In such characters ideas become simply tools to be used instrumentally;
intensifying their personal power by giving it ideological validity, and by
turning personal actions into historical events; investing them with cosmic
significance. Suddenly we find
that we are disputing not with an ordinary man but with prophets of
History. No longer is it Tony
Blair an elected politician, but Tony Blair the servant of Globalization; and
this makes our task almost impossible - to win we will not only have to unravel
the historical process but also take on the future; already determined, at
least inside the believer’s mind.
For as with all charismatics he knows what the outcome will be: it has
been revealed to him in his very being – bad men can be removed by bombs. So like the evangelist who knows the
apocalypse is due in 2025 Tony Blair knows that committed democrats will rule in
Kabul and Baghdad, once British and American troops have occupied these
countries. His religion, that is
his self-belief, tells him so.
Of course I am cheating. Ferdinand Mount is writing about the Red Dean, Hewlett
Johnson. However, his character is
in many ways identical to that of Blair’s; only the religion has changed:
American Capitalism and military might have replaced the shooting star of
Soviet Communism. And these
similarities in personality far outweigh the differences in doctrine (the
latter usually overvalued – it is intellectuals who tend towards rigid
orthodoxy; quite unlike successful politicians who have to be doctrinally
flexible, to adapt to changing circumstances), so that their approach to the
world is essentially the same; convincing the world to follow their rather thin
and hopelessly naïve beliefs.
What infuriated his critics, from Gollancz on the left to
Fisher on the right, was that there was no evidence that Johnson had made any
but the most superficial study of the issues that he spouted on with such
mellifluous certainty, from famines in the 1930s to germ warfare in Korea. He
believed everything his minders in Russia and China told him. It is hard to
guess how much Marx or Lenin he had actually read.
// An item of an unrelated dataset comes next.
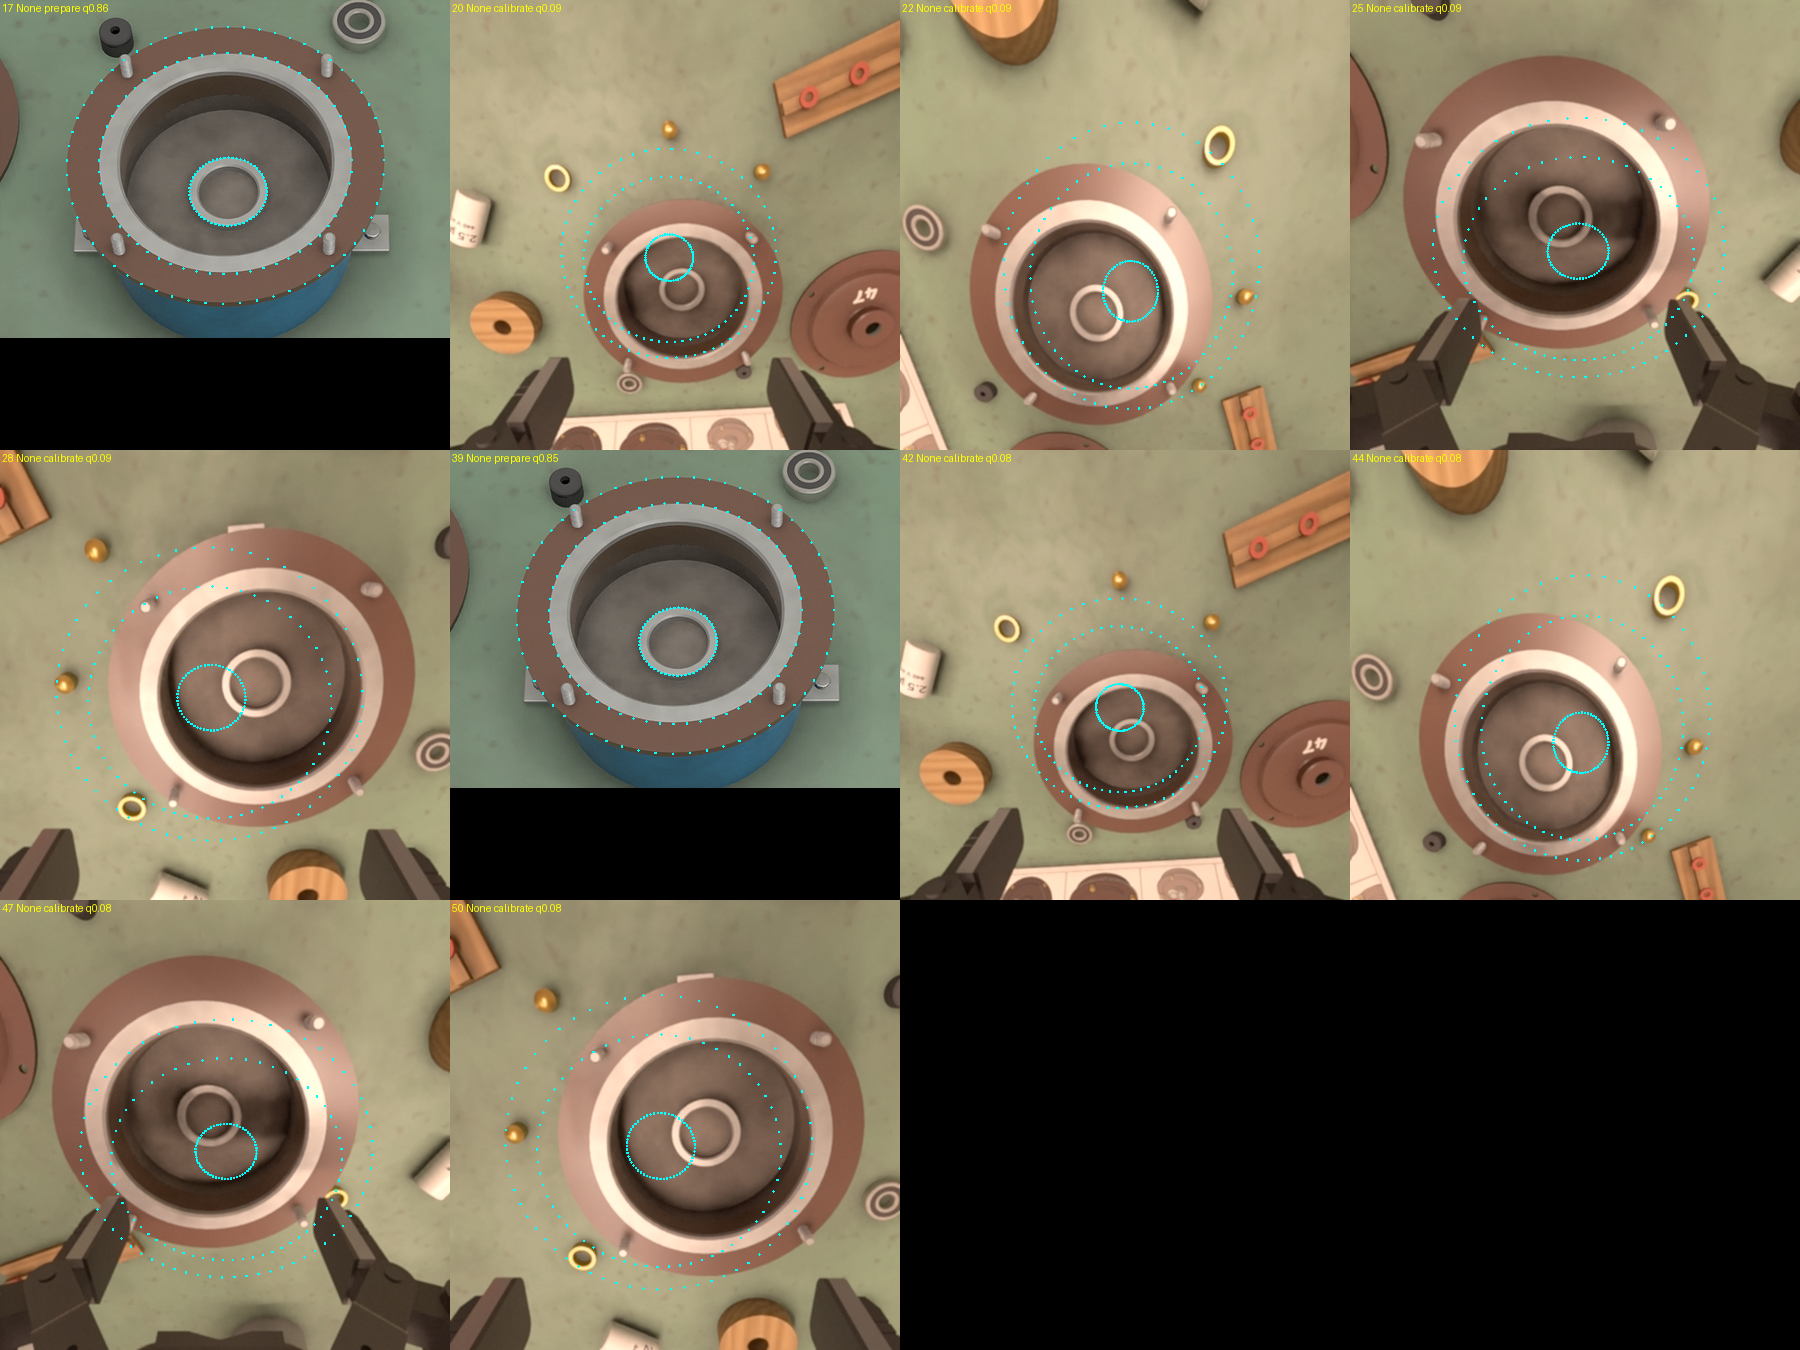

Compare with the discussion in my last post about Blair’s
lack of interest in the details; and his superficial grasp of a subject,
preferring to articulate a position rather than critically understand it. Mount notes the comfortable life
Johnson lived, and his propensity to exercise his powerful will; although at
the same time he was a decent man who helped the destitute. Living in security, both of wealth and
position (he could not be removed as dean), Johnson was free to follow his own
desires; never worrying of the consequences, or concerned with doubts about his
own certainties. He was right, and
he knew it. A powerful man
himself, within his own small domain, he idolised the (very) powerful; and
would forgive them almost anything – he wouldn’t even blame Stalin for the
Nazi-Soviet pact. They were on his side, that is the correct side, of history, and thus could do no wrong;
something brilliantly captured by Michael Wood, writing of the pressures on
university life in the 1980s:
During the Thatcher years, as during the Reagan years in
America, a strong assumption arose that the quarrel was not between right and
left or between different opinions and positions, but between those who knew what
reality was and those who didn’t. If you didn’t know what reality was – that
is, if you disagreed with those who were sure they knew and had the power to
implement their views – it didn’t matter whether you were right or wrong, since
you were irrelevant anyway. And reality was … whatever you could get a largish
number of conservatives (small c) to take seriously. (Must
we pay for Sanskrit?)
Mount’s description of Hewlett Johnson is that of our prime
minister in the glory days when he seemed invincible; and nothing could stop
him from falling in love with the United States; and authorising death on a
grand scale – for democracy, freedom and human rights; huge abstractions where
murder can be justified as the will of God and only history can judge its
subtle nuances. A mode of thought
that is intoxicating - Blair drunk
on his own personality.
Christopher Meyer captures it well:
…Clinton took the Prime
Minister to Blair… High School in Maryland. The entire school – in the thousands – was gathered in the
sports hall. The noise was
thunderous. The High School band
was playing at full volume.
Clinton and Blair waited in the wings to address the students: two trim,
tall, youngish figures in blue suits.
I remembered a remark of Peter Mandelson’s: ‘When you see them together,
they are like brothers.’
They went on stage. It was President and Prime Minister as
rock stars. Give them black
pork-pie hats and shades and it would have been the Blues Brothers. The screaming was deafening, the
adulation total. ‘How,’ I thought
to myself, ‘how can you do this and not let it turn your head?’ (DC
Confidential)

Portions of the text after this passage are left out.